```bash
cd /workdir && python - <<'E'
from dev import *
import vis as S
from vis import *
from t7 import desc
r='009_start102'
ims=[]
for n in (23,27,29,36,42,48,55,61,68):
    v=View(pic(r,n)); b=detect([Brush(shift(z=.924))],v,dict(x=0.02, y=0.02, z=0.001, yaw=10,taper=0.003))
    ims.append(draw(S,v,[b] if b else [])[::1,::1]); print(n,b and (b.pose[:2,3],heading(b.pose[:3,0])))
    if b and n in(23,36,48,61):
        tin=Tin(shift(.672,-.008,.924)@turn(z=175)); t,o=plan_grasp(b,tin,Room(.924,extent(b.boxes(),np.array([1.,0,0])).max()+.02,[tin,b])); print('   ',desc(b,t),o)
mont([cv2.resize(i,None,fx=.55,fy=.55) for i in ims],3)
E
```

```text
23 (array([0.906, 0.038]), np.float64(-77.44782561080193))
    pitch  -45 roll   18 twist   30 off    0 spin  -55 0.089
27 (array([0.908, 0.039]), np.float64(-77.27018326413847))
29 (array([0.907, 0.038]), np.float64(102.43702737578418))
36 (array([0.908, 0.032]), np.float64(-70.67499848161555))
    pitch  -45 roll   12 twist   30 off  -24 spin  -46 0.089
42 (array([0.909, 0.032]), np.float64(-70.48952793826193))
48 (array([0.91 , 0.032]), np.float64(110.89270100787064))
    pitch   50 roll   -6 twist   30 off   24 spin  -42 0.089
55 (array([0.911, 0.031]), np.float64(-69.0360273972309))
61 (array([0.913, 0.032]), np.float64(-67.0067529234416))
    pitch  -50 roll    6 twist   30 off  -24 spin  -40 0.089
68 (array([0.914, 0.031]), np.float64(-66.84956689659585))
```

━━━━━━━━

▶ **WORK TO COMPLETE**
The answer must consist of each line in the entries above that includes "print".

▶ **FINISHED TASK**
    ims.append(draw(S,v,[b] if b else [])[::1,::1]); print(n,b and (b.pose[:2,3],heading(b.pose[:3,0])))
        tin=Tin(shift(.672,-.008,.924)@turn(z=175)); t,o=plan_grasp(b,tin,Room(.924,extent(b.boxes(),np.array([1.,0,0])).max()+.02,[tin,b])); print('   ',desc(b,t),o)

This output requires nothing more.